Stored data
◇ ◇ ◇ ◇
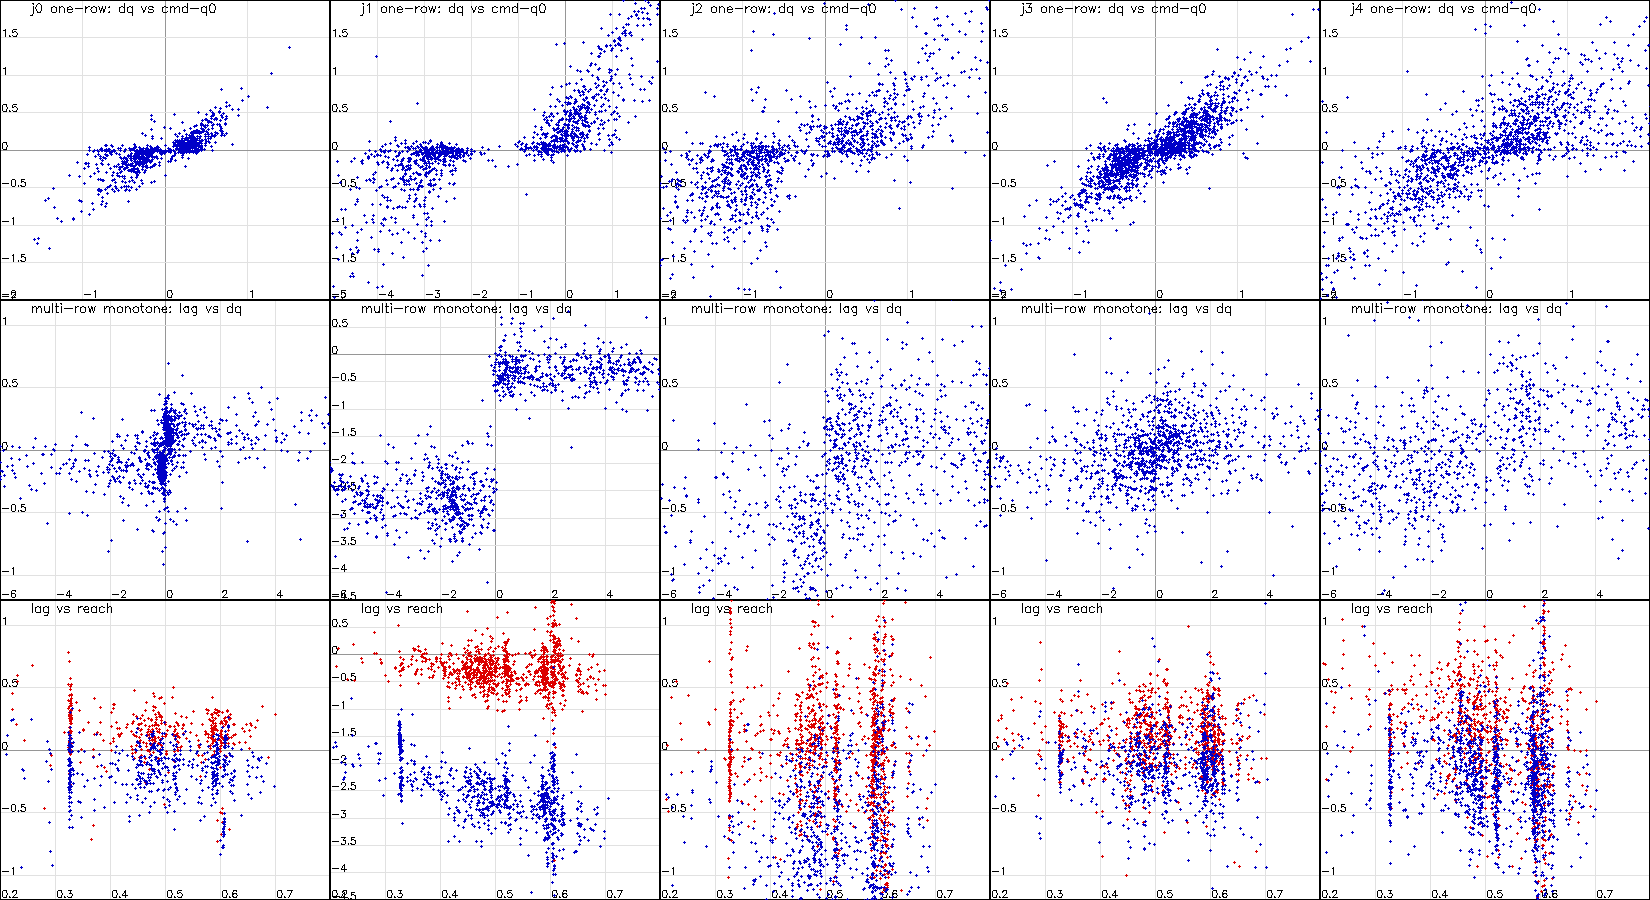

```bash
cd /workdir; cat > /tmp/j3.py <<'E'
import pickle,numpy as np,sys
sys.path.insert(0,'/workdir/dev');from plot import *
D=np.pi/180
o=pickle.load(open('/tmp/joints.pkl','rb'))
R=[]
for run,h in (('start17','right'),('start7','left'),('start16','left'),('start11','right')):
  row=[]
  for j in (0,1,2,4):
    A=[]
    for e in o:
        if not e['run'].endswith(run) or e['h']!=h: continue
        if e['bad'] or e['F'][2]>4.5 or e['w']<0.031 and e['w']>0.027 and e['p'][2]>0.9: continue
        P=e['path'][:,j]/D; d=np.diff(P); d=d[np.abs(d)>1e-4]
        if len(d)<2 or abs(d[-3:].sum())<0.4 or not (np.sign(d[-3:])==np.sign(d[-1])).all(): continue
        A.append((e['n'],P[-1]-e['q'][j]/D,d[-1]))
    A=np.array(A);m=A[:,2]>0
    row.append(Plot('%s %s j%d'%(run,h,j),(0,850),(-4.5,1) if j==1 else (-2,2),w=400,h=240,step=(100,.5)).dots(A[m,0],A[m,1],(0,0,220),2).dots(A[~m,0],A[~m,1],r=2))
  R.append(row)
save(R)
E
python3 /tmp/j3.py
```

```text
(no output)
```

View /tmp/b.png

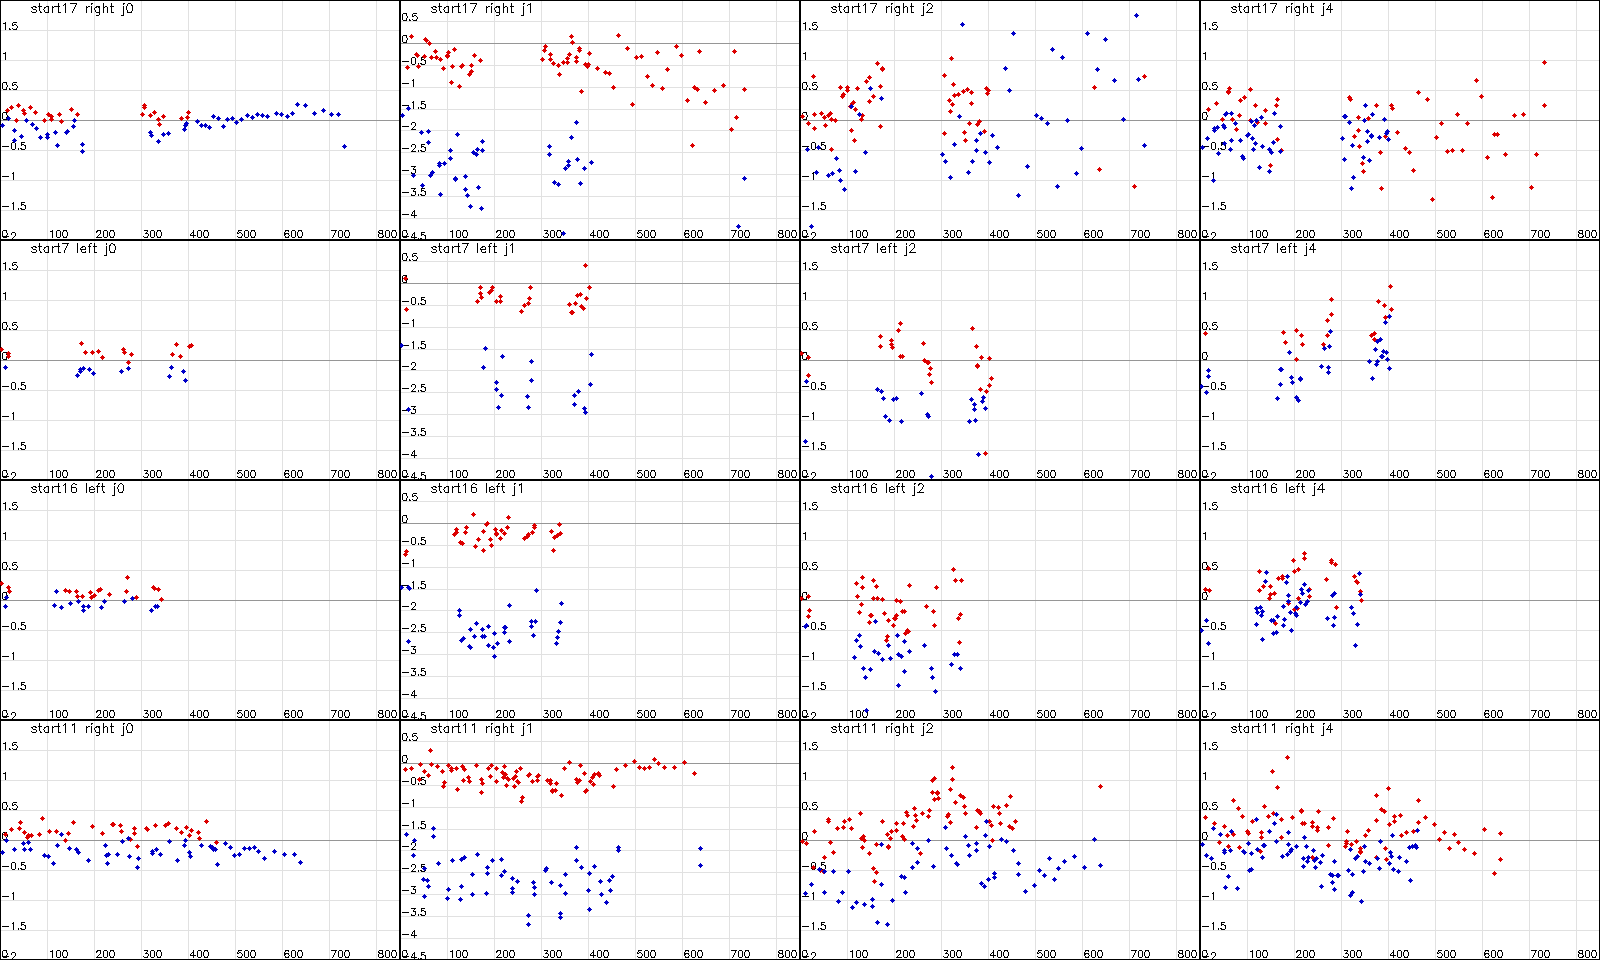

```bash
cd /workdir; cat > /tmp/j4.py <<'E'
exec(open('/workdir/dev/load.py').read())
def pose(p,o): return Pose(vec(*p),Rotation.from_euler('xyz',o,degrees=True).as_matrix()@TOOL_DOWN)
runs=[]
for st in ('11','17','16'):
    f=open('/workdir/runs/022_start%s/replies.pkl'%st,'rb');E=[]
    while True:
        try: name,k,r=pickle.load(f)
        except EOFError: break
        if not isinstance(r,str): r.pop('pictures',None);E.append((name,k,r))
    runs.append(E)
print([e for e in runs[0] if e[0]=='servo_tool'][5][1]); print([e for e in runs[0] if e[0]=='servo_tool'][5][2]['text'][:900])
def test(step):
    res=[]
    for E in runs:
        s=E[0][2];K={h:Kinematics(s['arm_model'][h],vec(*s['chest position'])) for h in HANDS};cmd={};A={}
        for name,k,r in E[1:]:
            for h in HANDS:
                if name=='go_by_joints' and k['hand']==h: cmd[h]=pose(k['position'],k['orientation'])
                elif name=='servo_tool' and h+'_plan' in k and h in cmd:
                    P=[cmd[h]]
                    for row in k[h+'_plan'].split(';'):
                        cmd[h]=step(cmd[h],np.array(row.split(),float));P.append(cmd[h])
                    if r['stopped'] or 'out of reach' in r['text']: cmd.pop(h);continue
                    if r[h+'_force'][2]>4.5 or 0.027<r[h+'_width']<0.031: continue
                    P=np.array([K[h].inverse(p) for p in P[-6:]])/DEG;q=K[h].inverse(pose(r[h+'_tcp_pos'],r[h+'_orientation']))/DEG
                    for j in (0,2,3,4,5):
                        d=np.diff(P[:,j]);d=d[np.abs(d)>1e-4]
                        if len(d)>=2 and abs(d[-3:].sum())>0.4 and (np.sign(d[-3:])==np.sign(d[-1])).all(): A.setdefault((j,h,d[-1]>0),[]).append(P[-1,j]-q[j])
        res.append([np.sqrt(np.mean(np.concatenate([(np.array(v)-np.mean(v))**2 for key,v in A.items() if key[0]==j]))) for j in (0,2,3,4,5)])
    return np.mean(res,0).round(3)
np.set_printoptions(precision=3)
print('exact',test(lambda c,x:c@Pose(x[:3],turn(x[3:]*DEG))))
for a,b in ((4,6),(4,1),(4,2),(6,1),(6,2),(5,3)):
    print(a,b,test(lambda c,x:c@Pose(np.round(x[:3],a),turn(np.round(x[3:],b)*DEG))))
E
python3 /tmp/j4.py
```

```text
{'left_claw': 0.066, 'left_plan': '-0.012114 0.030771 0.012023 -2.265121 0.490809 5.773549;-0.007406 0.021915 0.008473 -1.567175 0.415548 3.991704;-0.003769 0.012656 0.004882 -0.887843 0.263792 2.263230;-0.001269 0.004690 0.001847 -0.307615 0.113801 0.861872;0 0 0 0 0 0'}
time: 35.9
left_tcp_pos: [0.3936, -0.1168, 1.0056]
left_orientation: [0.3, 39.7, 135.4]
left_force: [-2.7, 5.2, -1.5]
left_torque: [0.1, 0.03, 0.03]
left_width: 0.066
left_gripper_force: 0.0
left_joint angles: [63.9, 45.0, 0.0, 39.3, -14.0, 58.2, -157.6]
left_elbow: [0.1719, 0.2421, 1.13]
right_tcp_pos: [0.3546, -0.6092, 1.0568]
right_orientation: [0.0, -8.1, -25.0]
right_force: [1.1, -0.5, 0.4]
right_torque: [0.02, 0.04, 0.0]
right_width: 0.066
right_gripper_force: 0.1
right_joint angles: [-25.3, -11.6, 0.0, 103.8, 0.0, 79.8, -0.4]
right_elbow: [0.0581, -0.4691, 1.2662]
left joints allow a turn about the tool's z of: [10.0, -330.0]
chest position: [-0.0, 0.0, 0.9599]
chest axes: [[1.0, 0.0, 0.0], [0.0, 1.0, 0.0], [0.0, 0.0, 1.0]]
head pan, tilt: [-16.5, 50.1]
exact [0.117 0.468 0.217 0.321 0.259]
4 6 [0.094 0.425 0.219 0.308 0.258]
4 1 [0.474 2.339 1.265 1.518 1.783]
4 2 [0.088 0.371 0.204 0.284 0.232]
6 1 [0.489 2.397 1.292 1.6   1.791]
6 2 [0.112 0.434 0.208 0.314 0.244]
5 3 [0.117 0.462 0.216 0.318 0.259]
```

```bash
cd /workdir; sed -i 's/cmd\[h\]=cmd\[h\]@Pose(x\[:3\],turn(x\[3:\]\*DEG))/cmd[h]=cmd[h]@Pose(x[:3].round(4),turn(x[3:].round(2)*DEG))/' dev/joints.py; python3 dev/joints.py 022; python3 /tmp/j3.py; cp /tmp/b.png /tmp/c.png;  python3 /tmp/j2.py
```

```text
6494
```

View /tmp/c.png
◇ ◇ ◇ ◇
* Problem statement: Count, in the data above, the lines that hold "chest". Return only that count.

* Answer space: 3